Now it’s time for the RAW Report. Last night featured not one, but TWO (BOFTH of em!) Cage Matches. Our first was the 10:00 main event with Triple H facing Eugene. What this one marks was HHH leaving Eugene a bloody mess. Good ‘Ol JR was worked up, calling HHH the Cerebral Assassin (one of my favorite wrestling nicknames) about 249 times. At the end of the show, Orton took on Kane. It was labeled a disqualification and HHH runs out to lower the cage. Note, the first part of this match was a regular match. Bischoff urges the ref to restart the match in the cage. Rage in the cage! What I may end up doing each week is to put JR’s exact quotes as RAW ends. That cracks me and my buddies up every single time. This week goes as: “Orton trying to get the hell out of here! Orton is on the steel cage again! Triple H has got him! Triple H has got Orton! Triple H is gonna pull Orton back in! Orton fighting! Fighting for survival here! They’re on top of the cage again! Orton has avoided destruction! Randy Orton has been more cerebral than the Cerebral Assassin! Randy Orton has been more physical tonight than Triple H, King! More dominant! Randy Orton has outplayed The Game! This is Orton’s destiny! To be made the World Champion! This Sunday at Unforgiven!” Unforgiven is this Sunday and it’s a strong card. I won’t bore you with the rest of RAW, but let’s just say that Jericho and Christian have a LADDER MATCH on Sunday! I’m pumped for that one as both of these guys should be able to go good in this type of match. We haven’t had this type of match for a while either, so we’re due. Cork predicted this right on the nose that it’d be a Ladder Match. More on the card later in the week.

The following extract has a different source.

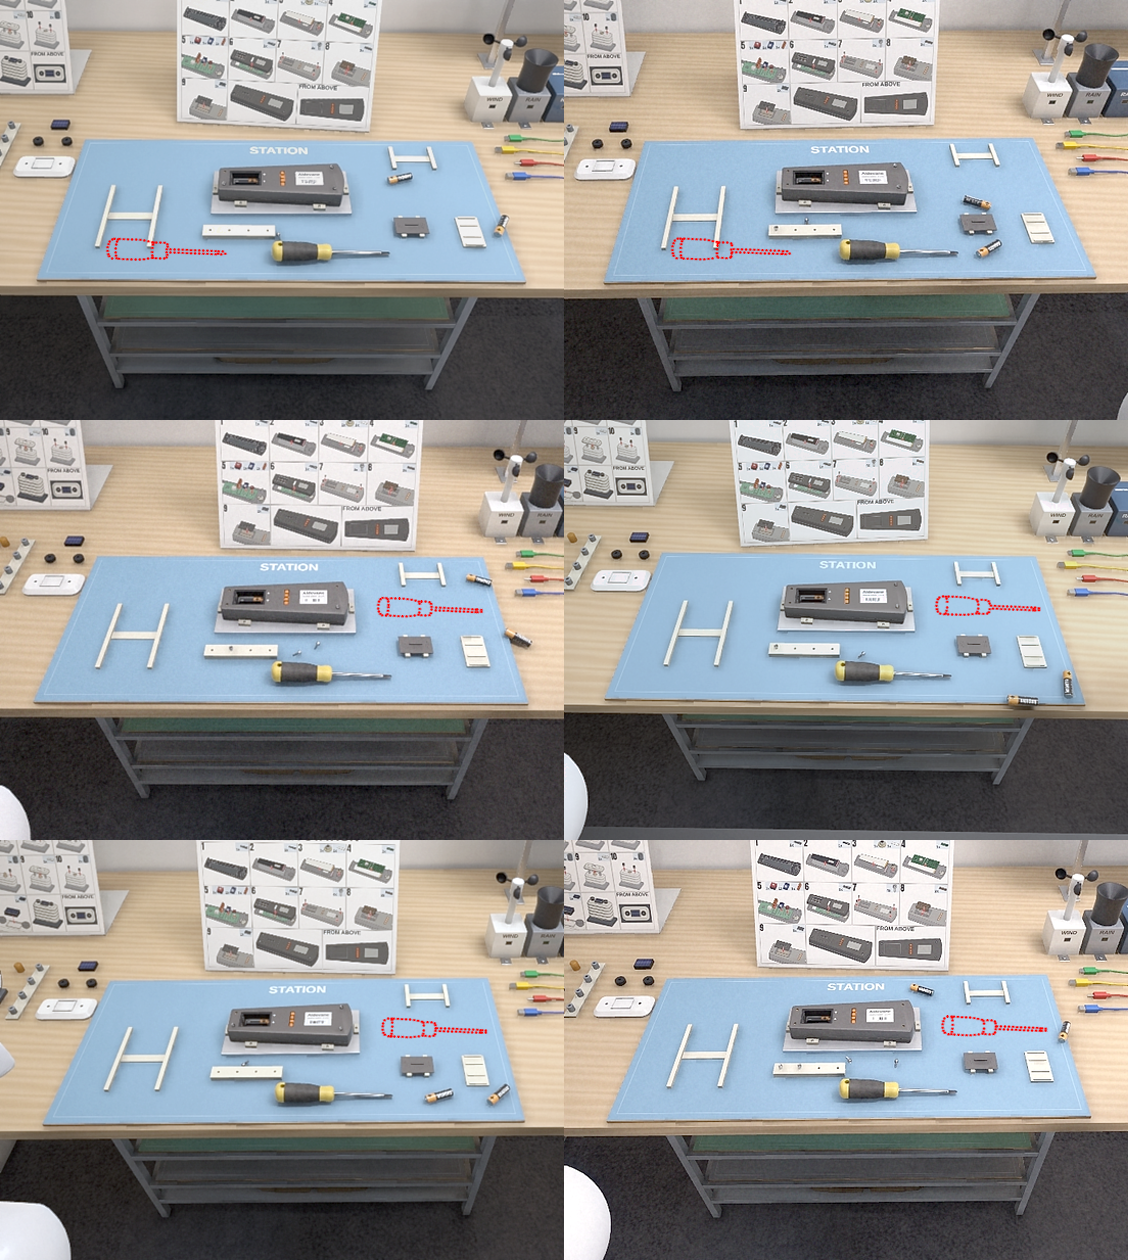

I’m sitting here at ManDingo High (most of my sub days are here as they hook me up something proper like). I don’t have access to a login name here for the internet at the school, so I can’t update my Blog online at work. Thus, I have so much time to kill that I’m writing this out by hand (old school baby!). At the moment, I have four kids in my class, I kid you not, no pun intended. I have my planning period for my last class, so I’m done for the day at 1:20. That’s an awesome deal for sure. My kids now had work to do in the computer lab and they’re finished. Since we’re at the end of the hall, nobody bothers us. They’re jamming away, as long as they don’t blast it, it’s cool with me. What do they listen to? One boy has been listening to nothing but Eminem and 2Pac. His buddy next to him is listening to a mixture between some hardcore metal as well as being up on his rap game. Quite the combo indeed. To the other side of the room is two girls listening to JoJo, Nelly, and Usher. I like Usher stuff, but is there a girl of any age who doesn’t like him? Vegas needs odds on that. And if that paragraph is confusing, remember I wrote that down on paper first, so just pretend that I typed it up in class.



On paper, it looks as if I have a bunch written. I hope it’s that way after I type it up, but I doubt it will be. Anyways, my hand is tired, so more to come in a few days. In that edition, I will talk about the new season of Real World and whatever else goes down. One.

Since one of my kids was jamming Eminem and we haven’t heard much Em solo lately since he’s doing D12 stuff, I’ll post the two chorus bits of one of my favorites.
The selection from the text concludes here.